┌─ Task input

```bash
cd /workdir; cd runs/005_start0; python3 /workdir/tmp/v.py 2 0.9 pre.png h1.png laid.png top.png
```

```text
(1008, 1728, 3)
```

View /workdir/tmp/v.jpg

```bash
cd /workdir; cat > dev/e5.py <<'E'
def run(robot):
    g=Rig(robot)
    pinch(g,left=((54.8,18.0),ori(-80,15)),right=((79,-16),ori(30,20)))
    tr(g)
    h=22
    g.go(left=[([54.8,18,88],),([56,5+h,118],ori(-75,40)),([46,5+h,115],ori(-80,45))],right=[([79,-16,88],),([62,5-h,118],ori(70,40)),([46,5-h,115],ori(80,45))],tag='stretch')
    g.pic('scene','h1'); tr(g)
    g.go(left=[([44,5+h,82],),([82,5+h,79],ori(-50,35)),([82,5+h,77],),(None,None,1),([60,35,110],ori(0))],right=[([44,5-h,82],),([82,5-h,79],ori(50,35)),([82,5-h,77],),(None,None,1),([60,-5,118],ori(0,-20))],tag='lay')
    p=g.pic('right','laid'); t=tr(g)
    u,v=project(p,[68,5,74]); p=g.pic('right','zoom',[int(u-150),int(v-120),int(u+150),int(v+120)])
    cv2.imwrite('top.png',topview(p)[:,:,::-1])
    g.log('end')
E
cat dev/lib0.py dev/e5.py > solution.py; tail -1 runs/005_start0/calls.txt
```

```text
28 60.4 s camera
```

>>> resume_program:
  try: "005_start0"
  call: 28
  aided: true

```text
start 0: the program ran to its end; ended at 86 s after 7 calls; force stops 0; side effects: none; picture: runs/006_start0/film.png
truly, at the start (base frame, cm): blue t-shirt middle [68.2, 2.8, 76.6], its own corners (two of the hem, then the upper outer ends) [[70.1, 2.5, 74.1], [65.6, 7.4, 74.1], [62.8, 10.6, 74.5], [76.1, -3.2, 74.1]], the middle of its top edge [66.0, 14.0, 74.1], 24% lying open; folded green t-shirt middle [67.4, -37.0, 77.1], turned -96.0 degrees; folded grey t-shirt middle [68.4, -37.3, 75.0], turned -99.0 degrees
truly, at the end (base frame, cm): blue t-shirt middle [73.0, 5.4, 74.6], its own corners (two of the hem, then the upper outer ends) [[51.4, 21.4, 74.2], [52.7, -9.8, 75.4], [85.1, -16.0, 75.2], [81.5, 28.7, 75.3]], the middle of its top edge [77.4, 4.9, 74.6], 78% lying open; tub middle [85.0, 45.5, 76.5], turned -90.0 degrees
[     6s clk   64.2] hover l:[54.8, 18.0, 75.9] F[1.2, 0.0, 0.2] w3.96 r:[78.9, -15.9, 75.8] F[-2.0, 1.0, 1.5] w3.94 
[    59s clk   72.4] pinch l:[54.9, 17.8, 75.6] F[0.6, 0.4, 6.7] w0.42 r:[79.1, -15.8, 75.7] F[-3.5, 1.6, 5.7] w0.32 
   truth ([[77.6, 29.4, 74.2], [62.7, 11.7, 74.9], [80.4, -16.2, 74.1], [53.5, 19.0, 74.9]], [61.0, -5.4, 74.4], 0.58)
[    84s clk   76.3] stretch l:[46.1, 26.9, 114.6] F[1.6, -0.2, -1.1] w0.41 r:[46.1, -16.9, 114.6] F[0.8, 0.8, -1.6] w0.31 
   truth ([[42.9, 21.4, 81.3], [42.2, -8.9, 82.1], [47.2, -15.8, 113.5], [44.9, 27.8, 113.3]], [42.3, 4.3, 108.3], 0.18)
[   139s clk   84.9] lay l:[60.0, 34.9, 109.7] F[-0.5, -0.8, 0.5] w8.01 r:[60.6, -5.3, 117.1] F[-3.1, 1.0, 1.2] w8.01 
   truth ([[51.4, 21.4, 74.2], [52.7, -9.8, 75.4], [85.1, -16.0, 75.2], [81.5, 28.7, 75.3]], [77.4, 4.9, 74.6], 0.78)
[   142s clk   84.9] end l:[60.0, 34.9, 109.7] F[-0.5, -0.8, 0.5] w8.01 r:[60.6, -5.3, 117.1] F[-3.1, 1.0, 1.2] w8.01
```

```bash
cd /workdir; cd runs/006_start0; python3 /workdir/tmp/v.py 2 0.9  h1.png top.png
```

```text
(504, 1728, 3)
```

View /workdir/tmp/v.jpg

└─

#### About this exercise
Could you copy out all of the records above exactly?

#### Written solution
```bash
cd /workdir; cd runs/005_start0; python3 /workdir/tmp/v.py 2 0.9 pre.png h1.png laid.png top.png
```

```text
(1008, 1728, 3)
```

View /workdir/tmp/v.jpg

```bash
cd /workdir; cat > dev/e5.py <<'E'
def run(robot):
    g=Rig(robot)
    pinch(g,left=((54.8,18.0),ori(-80,15)),right=((79,-16),ori(30,20)))
    tr(g)
    h=22
    g.go(left=[([54.8,18,88],),([56,5+h,118],ori(-75,40)),([46,5+h,115],ori(-80,45))],right=[([79,-16,88],),([62,5-h,118],ori(70,40)),([46,5-h,115],ori(80,45))],tag='stretch')
    g.pic('scene','h1'); tr(g)
    g.go(left=[([44,5+h,82],),([82,5+h,79],ori(-50,35)),([82,5+h,77],),(None,None,1),([60,35,110],ori(0))],right=[([44,5-h,82],),([82,5-h,79],ori(50,35)),([82,5-h,77],),(None,None,1),([60,-5,118],ori(0,-20))],tag='lay')
    p=g.pic('right','laid'); t=tr(g)
    u,v=project(p,[68,5,74]); p=g.pic('right','zoom',[int(u-150),int(v-120),int(u+150),int(v+120)])
    cv2.imwrite('top.png',topview(p)[:,:,::-1])
    g.log('end')
E
cat dev/lib0.py dev/e5.py > solution.py; tail -1 runs/005_start0/calls.txt
```

```text
28 60.4 s camera
```

>>> resume_program:
  try: "005_start0"
  call: 28
  aided: true

```text
start 0: the program ran to its end; ended at 86 s after 7 calls; force stops 0; side effects: none; picture: runs/006_start0/film.png
truly, at the start (base frame, cm): blue t-shirt middle [68.2, 2.8, 76.6], its own corners (two of the hem, then the upper outer ends) [[70.1, 2.5, 74.1], [65.6, 7.4, 74.1], [62.8, 10.6, 74.5], [76.1, -3.2, 74.1]], the middle of its top edge [66.0, 14.0, 74.1], 24% lying open; folded green t-shirt middle [67.4, -37.0, 77.1], turned -96.0 degrees; folded grey t-shirt middle [68.4, -37.3, 75.0], turned -99.0 degrees
truly, at the end (base frame, cm): blue t-shirt middle [73.0, 5.4, 74.6], its own corners (two of the hem, then the upper outer ends) [[51.4, 21.4, 74.2], [52.7, -9.8, 75.4], [85.1, -16.0, 75.2], [81.5, 28.7, 75.3]], the middle of its top edge [77.4, 4.9, 74.6], 78% lying open; tub middle [85.0, 45.5, 76.5], turned -90.0 degrees
[     6s clk   64.2] hover l:[54.8, 18.0, 75.9] F[1.2, 0.0, 0.2] w3.96 r:[78.9, -15.9, 75.8] F[-2.0, 1.0, 1.5] w3.94 
[    59s clk   72.4] pinch l:[54.9, 17.8, 75.6] F[0.6, 0.4, 6.7] w0.42 r:[79.1, -15.8, 75.7] F[-3.5, 1.6, 5.7] w0.32 
   truth ([[77.6, 29.4, 74.2], [62.7, 11.7, 74.9], [80.4, -16.2, 74.1], [53.5, 19.0, 74.9]], [61.0, -5.4, 74.4], 0.58)
[    84s clk   76.3] stretch l:[46.1, 26.9, 114.6] F[1.6, -0.2, -1.1] w0.41 r:[46.1, -16.9, 114.6] F[0.8, 0.8, -1.6] w0.31 
   truth ([[42.9, 21.4, 81.3], [42.2, -8.9, 82.1], [47.2, -15.8, 113.5], [44.9, 27.8, 113.3]], [42.3, 4.3, 108.3], 0.18)
[   139s clk   84.9] lay l:[60.0, 34.9, 109.7] F[-0.5, -0.8, 0.5] w8.01 r:[60.6, -5.3, 117.1] F[-3.1, 1.0, 1.2] w8.01 
   truth ([[51.4, 21.4, 74.2], [52.7, -9.8, 75.4], [85.1, -16.0, 75.2], [81.5, 28.7, 75.3]], [77.4, 4.9, 74.6], 0.78)
[   142s clk   84.9] end l:[60.0, 34.9, 109.7] F[-0.5, -0.8, 0.5] w8.01 r:[60.6, -5.3, 117.1] F[-3.1, 1.0, 1.2] w8.01
```

```bash
cd /workdir; cd runs/006_start0; python3 /workdir/tmp/v.py 2 0.9  h1.png top.png
```

```text
(504, 1728, 3)
```

View /workdir/tmp/v.jpg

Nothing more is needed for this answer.